University of Delaware, USA
Forty students in the Department of Fashion and Apparel Studies took part in Stage 1 and Stage 2 Fashion Fictions activities. The activities, each lasting one week, book-ended a required entry-level ‘Sustainability in Fashion’ course. The students worked individually to create and explore their worlds, in connection with one of the course objectives: “Empower students to become change agents who cultivate ecological, economic and cultural conditions that will support human well-being indefinitely.”
London College of Fashion, UK
Fashion Fictions has been used with multiple groups of students at LCF:
A combined Stage 1 and Stage 2 activity was set as part of the Cultural and Historical Studies undergraduate Year 2 Sensory Fashion Project, which involved students from all School of Design and Technology courses.
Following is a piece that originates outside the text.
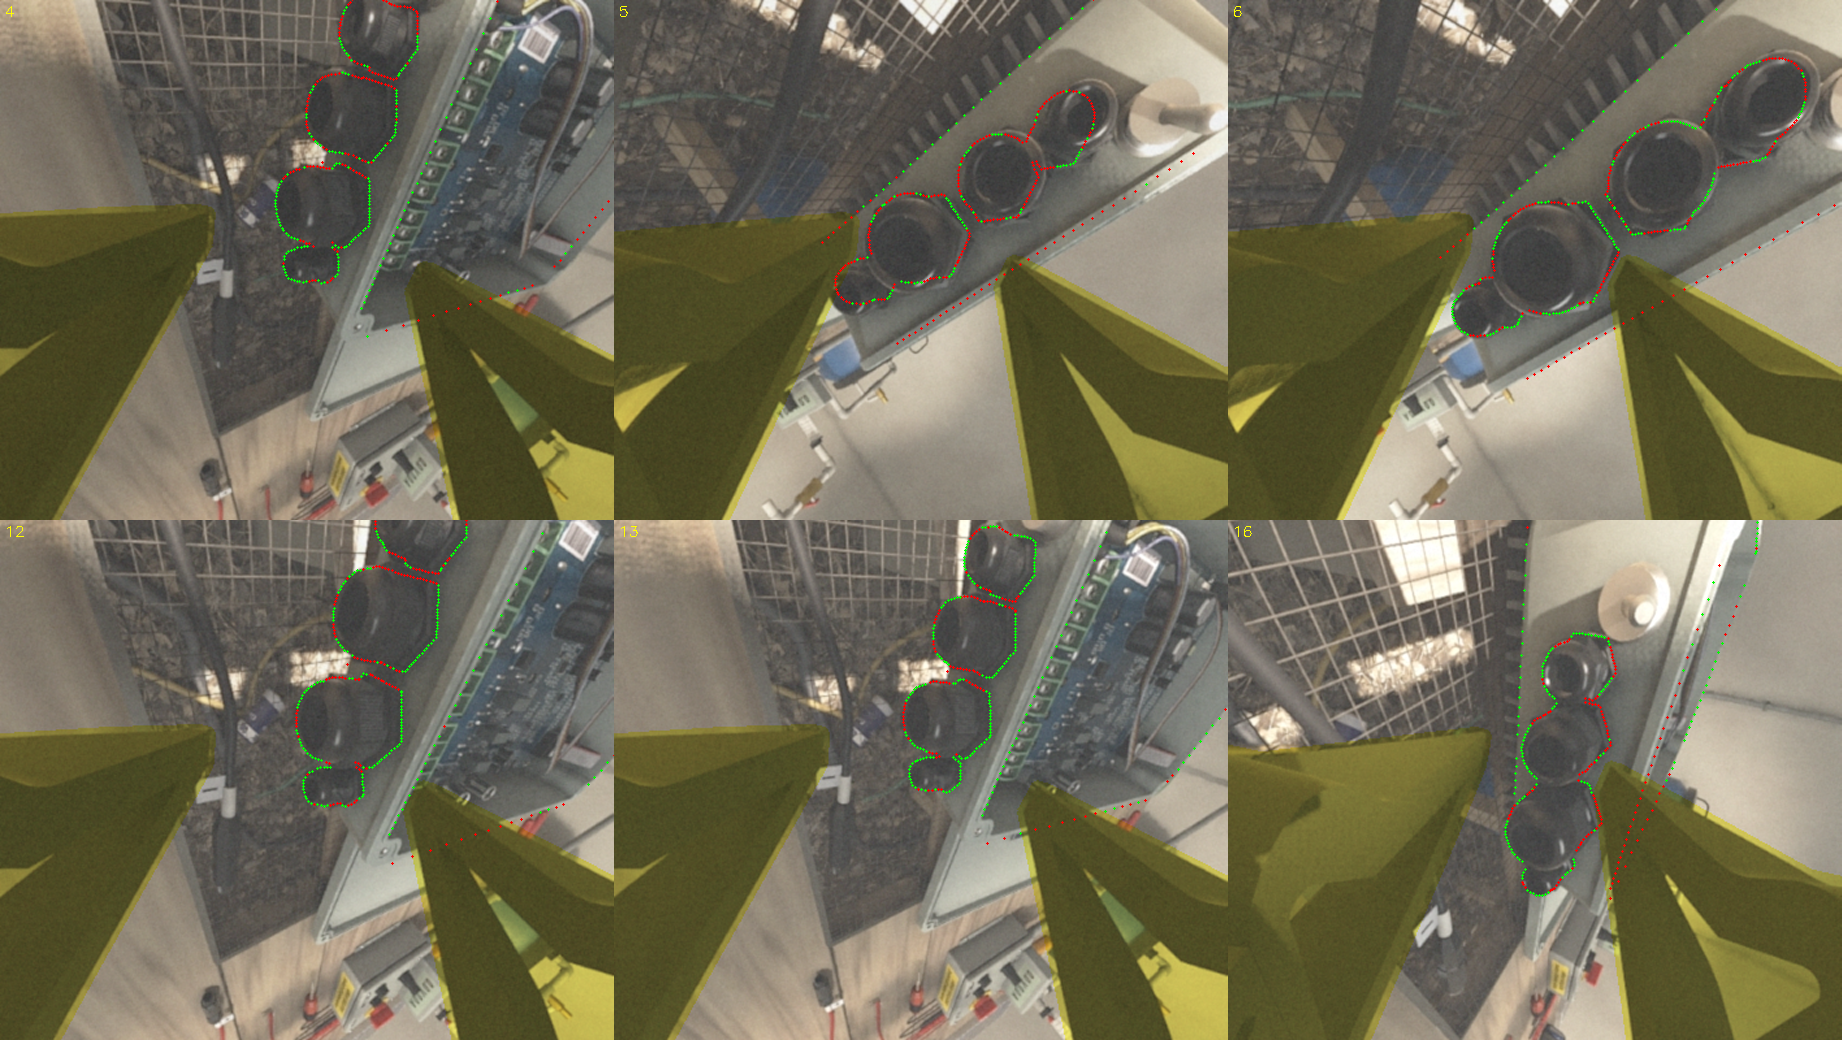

Most chose to work individually. The brief was adjusted slightly as the students were asked to create worlds that had a Sensory aspect and draw on some of the themes from the Sensory Fashion Project. Students had 2 weeks (working independently) to come up with their worlds, which they then presented to the whole cohort. Most chose to work individually, with one group.
A 3-hour Stage 1 workshop was run for Post Graduate Diploma students, many of whom are expecting to go on to MA courses within Fashion. Students were free to work in groups of about three, or individually. The workshop took place during a Sustainability Week where a variety of approaches were being explored.